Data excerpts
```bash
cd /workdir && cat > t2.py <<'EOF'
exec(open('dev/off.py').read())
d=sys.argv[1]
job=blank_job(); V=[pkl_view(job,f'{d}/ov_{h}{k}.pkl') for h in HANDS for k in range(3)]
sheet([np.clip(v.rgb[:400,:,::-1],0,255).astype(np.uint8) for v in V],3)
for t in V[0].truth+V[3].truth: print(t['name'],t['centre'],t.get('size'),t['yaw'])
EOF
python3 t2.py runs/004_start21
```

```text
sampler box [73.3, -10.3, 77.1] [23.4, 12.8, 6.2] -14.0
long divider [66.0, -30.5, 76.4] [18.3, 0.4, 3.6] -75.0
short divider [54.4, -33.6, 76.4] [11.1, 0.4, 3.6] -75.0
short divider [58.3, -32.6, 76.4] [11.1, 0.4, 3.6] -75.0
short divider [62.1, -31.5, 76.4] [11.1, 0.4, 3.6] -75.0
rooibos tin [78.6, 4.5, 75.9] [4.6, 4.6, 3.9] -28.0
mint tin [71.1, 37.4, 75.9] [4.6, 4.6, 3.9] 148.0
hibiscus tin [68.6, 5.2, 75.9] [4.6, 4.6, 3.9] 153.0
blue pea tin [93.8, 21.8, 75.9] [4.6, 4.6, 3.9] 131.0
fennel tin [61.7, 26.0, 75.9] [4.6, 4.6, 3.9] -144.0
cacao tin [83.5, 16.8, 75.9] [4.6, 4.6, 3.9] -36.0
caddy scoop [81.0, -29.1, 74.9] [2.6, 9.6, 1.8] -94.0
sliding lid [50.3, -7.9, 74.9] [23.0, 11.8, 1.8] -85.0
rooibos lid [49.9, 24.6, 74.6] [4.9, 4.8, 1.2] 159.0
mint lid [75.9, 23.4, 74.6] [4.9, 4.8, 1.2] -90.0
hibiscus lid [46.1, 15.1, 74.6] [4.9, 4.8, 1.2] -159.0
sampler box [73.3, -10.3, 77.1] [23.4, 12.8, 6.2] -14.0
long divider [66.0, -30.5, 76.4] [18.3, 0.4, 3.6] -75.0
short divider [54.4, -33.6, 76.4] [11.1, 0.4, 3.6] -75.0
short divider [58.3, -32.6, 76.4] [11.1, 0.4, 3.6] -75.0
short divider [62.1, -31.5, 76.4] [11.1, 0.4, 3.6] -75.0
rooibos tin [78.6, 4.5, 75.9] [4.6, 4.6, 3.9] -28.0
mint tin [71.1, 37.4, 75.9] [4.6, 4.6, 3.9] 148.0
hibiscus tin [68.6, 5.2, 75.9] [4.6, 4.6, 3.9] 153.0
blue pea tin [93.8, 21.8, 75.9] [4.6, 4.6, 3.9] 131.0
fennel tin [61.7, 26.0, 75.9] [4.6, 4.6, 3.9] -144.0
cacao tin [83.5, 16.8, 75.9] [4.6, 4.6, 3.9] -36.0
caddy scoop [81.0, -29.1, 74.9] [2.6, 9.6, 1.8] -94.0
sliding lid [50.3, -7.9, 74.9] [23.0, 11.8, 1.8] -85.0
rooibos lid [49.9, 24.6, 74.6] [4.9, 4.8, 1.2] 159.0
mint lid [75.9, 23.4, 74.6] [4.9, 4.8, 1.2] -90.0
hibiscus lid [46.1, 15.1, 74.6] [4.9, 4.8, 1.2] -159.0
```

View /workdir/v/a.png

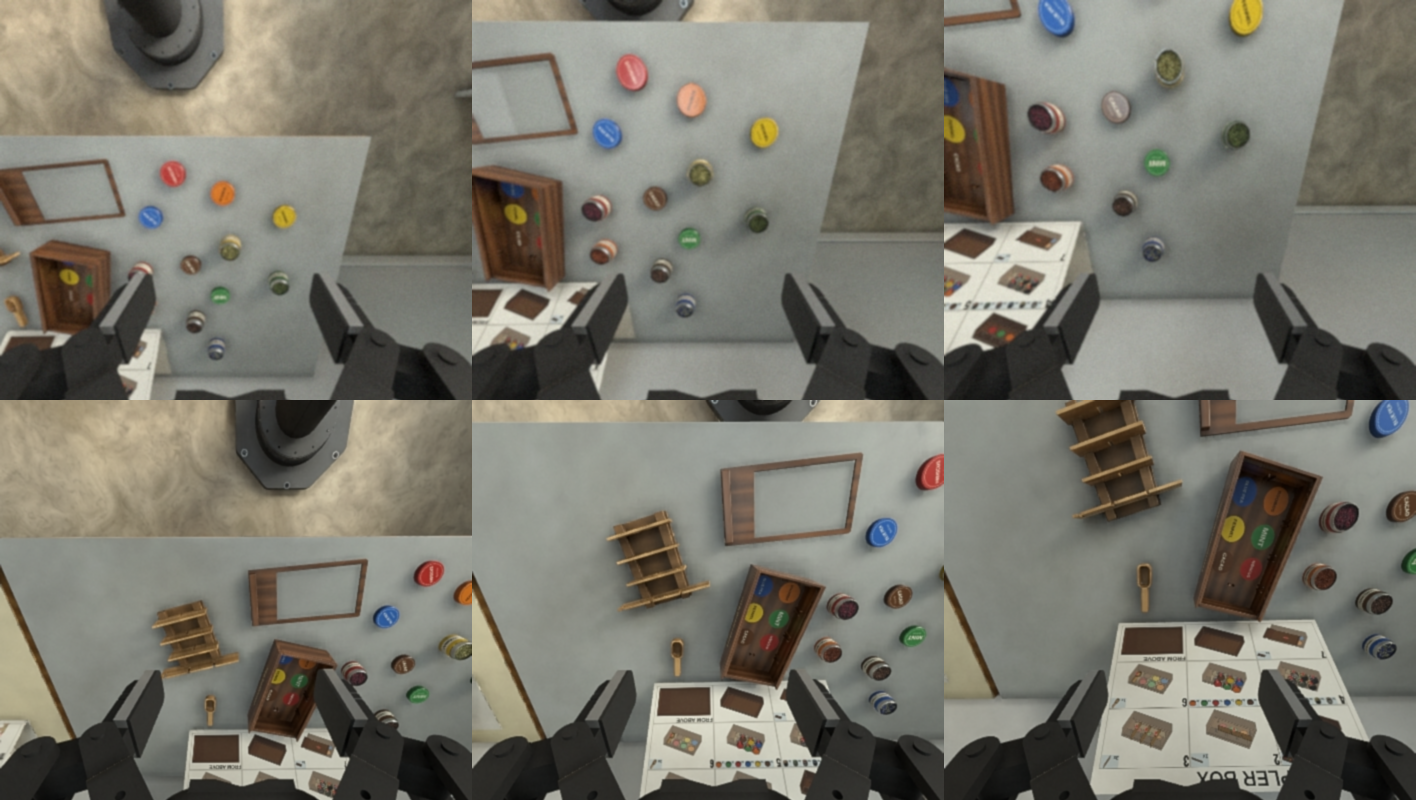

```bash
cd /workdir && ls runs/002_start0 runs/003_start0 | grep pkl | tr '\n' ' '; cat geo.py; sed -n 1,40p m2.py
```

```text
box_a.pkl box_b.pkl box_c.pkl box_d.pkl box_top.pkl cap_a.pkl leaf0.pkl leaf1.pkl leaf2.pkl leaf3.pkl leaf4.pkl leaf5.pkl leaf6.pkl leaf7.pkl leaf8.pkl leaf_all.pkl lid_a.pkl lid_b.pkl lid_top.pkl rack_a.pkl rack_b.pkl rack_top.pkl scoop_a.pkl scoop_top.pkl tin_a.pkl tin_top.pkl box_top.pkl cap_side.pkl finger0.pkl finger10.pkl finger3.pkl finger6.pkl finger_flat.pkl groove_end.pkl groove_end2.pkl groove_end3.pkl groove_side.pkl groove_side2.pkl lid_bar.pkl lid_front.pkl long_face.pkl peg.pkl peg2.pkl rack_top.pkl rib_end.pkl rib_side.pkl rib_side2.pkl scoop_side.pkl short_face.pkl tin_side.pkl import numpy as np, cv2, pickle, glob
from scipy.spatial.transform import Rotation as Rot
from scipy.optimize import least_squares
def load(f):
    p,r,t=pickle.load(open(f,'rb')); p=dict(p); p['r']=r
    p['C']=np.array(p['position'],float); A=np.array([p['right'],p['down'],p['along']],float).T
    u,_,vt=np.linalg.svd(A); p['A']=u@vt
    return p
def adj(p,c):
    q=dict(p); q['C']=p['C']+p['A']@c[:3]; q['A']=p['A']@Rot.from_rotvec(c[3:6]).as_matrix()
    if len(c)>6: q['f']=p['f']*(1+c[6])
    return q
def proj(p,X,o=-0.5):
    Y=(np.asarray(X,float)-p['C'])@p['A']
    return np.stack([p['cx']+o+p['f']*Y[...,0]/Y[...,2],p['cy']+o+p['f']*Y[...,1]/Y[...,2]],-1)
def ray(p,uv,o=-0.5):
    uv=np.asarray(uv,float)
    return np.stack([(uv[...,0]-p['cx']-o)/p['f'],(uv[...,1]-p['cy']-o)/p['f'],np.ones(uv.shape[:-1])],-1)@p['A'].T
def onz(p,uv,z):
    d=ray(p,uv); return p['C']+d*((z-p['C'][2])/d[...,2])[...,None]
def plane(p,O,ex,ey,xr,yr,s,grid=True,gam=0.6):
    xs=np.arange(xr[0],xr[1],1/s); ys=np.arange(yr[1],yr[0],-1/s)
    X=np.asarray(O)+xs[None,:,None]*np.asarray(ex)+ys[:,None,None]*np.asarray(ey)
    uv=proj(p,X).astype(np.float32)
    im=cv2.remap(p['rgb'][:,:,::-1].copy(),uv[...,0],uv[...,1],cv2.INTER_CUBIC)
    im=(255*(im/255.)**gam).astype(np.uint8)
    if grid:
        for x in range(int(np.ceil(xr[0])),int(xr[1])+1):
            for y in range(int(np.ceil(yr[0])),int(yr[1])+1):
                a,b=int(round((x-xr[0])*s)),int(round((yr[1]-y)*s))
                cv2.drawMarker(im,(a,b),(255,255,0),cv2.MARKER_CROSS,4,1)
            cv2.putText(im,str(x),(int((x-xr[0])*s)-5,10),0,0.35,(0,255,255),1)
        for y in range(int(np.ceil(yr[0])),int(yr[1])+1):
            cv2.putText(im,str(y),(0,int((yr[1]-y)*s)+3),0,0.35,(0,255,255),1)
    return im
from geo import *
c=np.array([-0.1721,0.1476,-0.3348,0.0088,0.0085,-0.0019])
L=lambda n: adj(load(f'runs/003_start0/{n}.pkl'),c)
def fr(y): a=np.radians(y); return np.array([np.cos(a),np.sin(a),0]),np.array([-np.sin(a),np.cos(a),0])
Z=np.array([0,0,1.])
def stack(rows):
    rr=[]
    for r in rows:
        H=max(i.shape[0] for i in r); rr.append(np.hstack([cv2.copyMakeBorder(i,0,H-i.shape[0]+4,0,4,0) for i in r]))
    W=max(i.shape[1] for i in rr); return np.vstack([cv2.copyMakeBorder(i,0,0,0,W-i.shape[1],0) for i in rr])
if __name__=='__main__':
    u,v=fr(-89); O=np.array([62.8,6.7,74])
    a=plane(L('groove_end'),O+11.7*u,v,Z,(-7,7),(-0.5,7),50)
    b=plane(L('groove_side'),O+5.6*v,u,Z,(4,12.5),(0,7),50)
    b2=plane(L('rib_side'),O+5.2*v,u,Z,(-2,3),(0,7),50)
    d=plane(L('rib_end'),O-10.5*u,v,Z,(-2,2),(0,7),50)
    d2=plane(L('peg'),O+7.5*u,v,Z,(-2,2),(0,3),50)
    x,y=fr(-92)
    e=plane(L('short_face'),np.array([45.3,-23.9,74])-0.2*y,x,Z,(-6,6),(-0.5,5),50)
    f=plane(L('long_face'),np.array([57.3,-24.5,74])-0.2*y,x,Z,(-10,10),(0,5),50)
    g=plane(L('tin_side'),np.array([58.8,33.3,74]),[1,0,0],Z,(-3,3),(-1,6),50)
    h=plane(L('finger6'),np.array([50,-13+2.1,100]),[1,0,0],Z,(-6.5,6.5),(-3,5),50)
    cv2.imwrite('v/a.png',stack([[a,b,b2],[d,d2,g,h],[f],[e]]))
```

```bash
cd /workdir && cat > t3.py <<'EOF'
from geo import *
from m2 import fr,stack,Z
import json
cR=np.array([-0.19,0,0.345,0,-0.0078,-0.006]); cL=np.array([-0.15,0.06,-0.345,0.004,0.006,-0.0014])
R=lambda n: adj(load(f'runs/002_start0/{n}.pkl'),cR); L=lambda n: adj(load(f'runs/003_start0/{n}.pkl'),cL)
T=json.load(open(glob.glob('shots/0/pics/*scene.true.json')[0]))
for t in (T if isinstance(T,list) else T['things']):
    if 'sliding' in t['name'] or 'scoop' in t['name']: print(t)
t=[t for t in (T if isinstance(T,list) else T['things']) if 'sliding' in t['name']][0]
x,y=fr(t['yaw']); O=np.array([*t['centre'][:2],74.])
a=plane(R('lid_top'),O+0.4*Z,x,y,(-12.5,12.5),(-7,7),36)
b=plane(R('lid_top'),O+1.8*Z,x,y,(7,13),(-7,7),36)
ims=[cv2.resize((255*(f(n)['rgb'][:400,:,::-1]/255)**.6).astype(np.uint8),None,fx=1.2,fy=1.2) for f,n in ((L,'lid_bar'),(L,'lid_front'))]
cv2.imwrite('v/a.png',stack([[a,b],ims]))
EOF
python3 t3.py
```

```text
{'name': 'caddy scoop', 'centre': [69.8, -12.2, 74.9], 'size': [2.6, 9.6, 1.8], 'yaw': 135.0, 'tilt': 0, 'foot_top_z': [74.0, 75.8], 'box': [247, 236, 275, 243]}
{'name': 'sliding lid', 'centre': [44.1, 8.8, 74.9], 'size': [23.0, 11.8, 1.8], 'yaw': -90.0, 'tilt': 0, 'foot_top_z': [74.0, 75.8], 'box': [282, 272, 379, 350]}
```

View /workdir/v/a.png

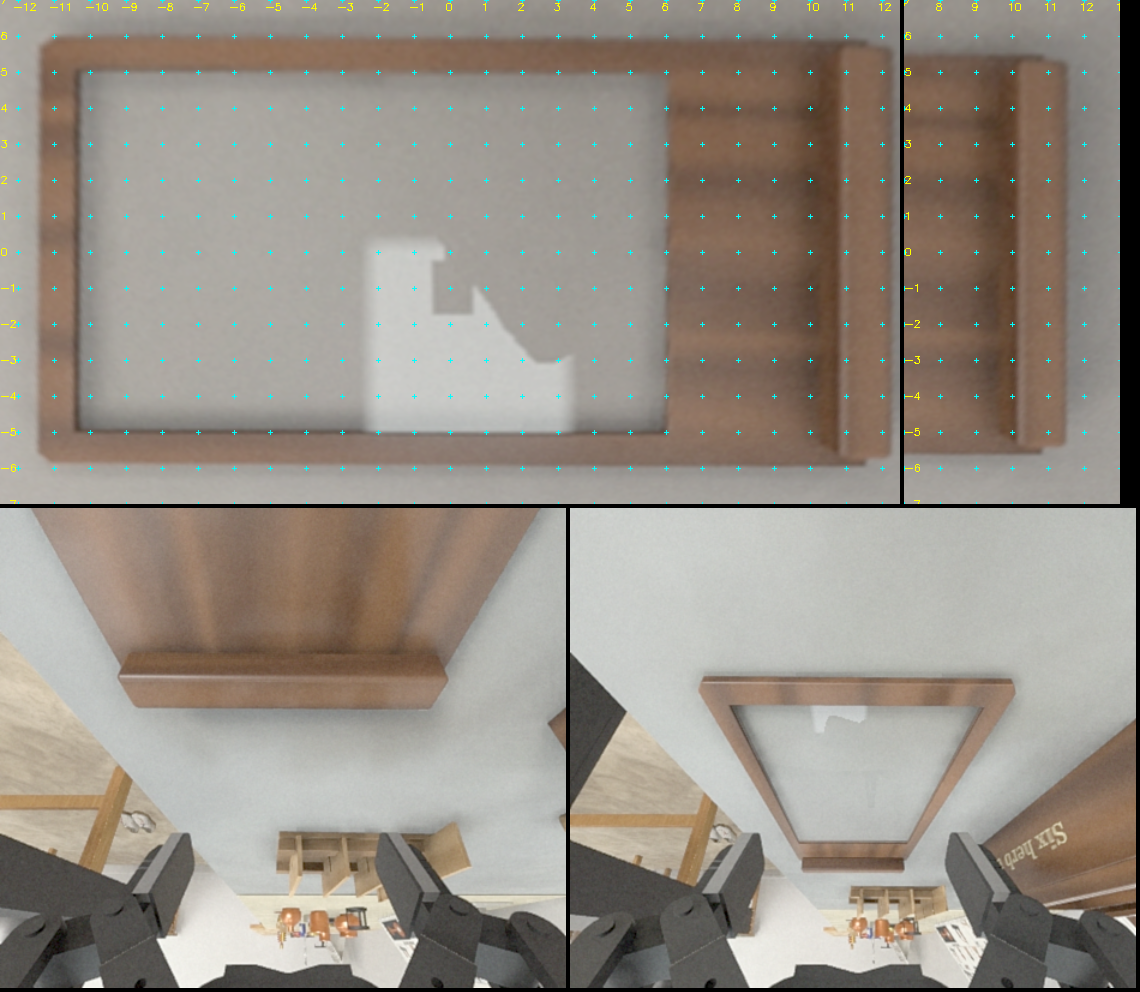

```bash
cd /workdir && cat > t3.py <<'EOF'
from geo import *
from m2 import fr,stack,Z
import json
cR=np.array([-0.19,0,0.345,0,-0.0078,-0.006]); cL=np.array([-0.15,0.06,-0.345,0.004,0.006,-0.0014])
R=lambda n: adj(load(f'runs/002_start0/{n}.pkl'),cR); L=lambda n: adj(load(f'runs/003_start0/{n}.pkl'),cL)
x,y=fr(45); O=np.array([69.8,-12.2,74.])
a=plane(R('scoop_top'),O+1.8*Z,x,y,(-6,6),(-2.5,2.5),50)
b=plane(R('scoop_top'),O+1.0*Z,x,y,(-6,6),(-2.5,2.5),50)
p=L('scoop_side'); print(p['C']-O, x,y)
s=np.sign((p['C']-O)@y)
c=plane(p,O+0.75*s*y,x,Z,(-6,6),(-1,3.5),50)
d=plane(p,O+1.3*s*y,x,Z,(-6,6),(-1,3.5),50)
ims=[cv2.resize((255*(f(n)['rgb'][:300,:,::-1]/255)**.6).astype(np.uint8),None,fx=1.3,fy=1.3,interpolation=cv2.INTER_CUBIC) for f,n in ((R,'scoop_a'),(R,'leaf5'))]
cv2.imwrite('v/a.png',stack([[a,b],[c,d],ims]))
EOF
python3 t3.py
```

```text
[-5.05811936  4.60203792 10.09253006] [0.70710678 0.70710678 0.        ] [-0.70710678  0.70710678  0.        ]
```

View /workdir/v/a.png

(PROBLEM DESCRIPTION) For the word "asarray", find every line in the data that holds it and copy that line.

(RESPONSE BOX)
    Y=(np.asarray(X,float)-p['C'])@p['A']
    uv=np.asarray(uv,float)
    X=np.asarray(O)+xs[None,:,None]*np.asarray(ex)+ys[:,None,None]*np.asarray(ey)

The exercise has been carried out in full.